Unlocking the mystery of Palaeolithic polished gravel

Counting with the help of homologous items is widely attested in the ethnographic record. A team of QUANTA researchers has just published in the journal PLOS ONE results of the analysis of hundreds of small polished pebbles discovered at Palaeolithic sites in south-west France, dated between 29,000 and 20,000 years BP. They demonstrate that these gravels and their shiny appearance are not of natural origin. They were selected, polished and transported by Palaeolithic people for a purpose that researchers try to identify with the help of systematic cross-cultural analyses.

Five Palaeolithic sites in south-west France dated between 29,000 and 20,000 BP have yielded very shiny small pebbles that have intrigued researchers since the 1930s. The first discoverer, Denis Peyrony, proposed they were attached next to each other on a piece of leather with a resin. Other researchers simply reported their discovery without trying to determine whether their presence in the archaeological layers and their brilliance were due to natural processes or human activity. A team of QUANTA researchers, led by Lila Geis and Francesco d’Errico, has just solved the mystery. They were helped in this by the discovery of these small pebbles at the site of Landry, France, recently excavated with modern techniques.

(Left) Polished pebbles discovered at Upper Palaeolithic sites from the southwestern France, dated between 29,000 and 20,000 BP; (top right) polished pebble discovered at the Fourneau du Diable shelter, Dordogne; (bottom right) microscopic photo of the surface of a polished pebble. Photos: Lila Geis & Francesco d’Errico

By comparing the spatial distribution of polished and unpolished small pebbles at this site, they were able to show that polished small pebbles are only found in the habitation area. In parallel, they subjected archaeological pebbles from four Palaeolithic sites excavated in the past, pebbles collected from several natural formations and experimentally polished pebbles using several techniques to morphometric, colorimetric, microscopic and rugosimetric analyses.

Their results clearly indicate that polished small pebbles such as those found in Palaeolithic sites do not occur in nature. They must have been deliberately chosen. The lustrous appearance of archaeological small pebbles is the result of both intentional polishing, producing microscopic parallel striations probably intended to make the gravels shinier, and their transport.

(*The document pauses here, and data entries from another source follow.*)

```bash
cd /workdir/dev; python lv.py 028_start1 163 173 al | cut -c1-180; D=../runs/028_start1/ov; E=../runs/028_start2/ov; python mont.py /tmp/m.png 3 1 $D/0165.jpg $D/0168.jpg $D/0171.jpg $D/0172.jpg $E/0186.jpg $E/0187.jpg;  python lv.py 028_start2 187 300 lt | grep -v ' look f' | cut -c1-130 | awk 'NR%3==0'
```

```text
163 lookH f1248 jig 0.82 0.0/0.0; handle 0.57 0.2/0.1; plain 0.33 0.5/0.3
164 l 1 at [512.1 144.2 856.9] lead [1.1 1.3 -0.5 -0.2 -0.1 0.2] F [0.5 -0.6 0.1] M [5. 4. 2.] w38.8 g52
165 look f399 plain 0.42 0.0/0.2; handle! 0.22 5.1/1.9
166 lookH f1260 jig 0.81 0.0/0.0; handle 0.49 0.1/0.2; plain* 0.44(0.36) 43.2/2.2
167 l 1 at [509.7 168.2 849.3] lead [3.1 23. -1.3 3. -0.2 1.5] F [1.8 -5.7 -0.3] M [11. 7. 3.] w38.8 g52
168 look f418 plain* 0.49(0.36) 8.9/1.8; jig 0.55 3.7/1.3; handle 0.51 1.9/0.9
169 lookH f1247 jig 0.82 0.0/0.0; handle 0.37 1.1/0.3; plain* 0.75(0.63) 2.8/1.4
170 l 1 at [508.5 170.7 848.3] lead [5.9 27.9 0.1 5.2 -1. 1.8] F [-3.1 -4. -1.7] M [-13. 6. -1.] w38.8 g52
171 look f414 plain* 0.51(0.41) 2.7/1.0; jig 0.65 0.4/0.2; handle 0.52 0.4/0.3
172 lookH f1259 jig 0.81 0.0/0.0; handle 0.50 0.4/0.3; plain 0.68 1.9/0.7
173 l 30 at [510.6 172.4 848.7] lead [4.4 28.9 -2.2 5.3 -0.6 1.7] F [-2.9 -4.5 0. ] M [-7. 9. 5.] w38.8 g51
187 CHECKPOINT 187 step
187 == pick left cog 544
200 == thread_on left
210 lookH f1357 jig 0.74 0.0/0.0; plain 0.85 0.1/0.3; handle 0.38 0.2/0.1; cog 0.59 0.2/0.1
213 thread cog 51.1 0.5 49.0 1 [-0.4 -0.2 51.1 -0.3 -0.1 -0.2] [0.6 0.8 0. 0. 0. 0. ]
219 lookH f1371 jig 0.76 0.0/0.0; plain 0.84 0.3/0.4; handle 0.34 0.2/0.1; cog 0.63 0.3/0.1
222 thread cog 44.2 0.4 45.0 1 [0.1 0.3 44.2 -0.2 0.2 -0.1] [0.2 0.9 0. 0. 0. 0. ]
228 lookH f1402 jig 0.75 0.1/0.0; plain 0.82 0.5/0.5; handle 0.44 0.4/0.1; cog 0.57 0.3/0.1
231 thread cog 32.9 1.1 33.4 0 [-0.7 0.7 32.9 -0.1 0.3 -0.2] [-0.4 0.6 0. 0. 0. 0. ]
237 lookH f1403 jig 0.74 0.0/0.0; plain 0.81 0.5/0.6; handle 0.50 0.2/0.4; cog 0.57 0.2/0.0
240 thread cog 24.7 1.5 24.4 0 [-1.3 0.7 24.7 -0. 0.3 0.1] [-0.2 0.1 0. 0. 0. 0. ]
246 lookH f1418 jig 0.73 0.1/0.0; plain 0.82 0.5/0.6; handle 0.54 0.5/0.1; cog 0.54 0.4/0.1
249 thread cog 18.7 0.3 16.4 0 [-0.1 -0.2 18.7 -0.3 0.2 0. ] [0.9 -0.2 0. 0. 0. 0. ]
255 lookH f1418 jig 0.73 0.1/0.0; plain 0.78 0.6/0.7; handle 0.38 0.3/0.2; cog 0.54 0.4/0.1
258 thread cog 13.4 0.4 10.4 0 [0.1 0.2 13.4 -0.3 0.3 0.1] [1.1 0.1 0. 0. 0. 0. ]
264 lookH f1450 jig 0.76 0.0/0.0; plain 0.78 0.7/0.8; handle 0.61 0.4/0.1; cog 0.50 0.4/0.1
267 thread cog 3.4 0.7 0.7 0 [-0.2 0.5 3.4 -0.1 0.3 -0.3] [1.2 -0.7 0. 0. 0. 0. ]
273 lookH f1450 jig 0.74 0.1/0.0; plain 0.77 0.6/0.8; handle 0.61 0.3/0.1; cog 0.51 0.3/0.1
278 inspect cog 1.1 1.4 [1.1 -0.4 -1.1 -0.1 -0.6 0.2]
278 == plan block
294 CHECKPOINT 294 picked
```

The cross-cultural analysis that accompanies the study indicates that in ethnographically known societies, similar gravels were mainly used for magico-religious ritual purposes (charms, witchcraft, divination, etc.), in games, as parts of musical instruments and as counting systems. Although it is difficult to identify the precise function of these gravels, it is clear that they reflect a cultural innovation that emerged during the Gravettian culture and continued throughout the Solutrean culture, between 26,000 and 20,000 years ago.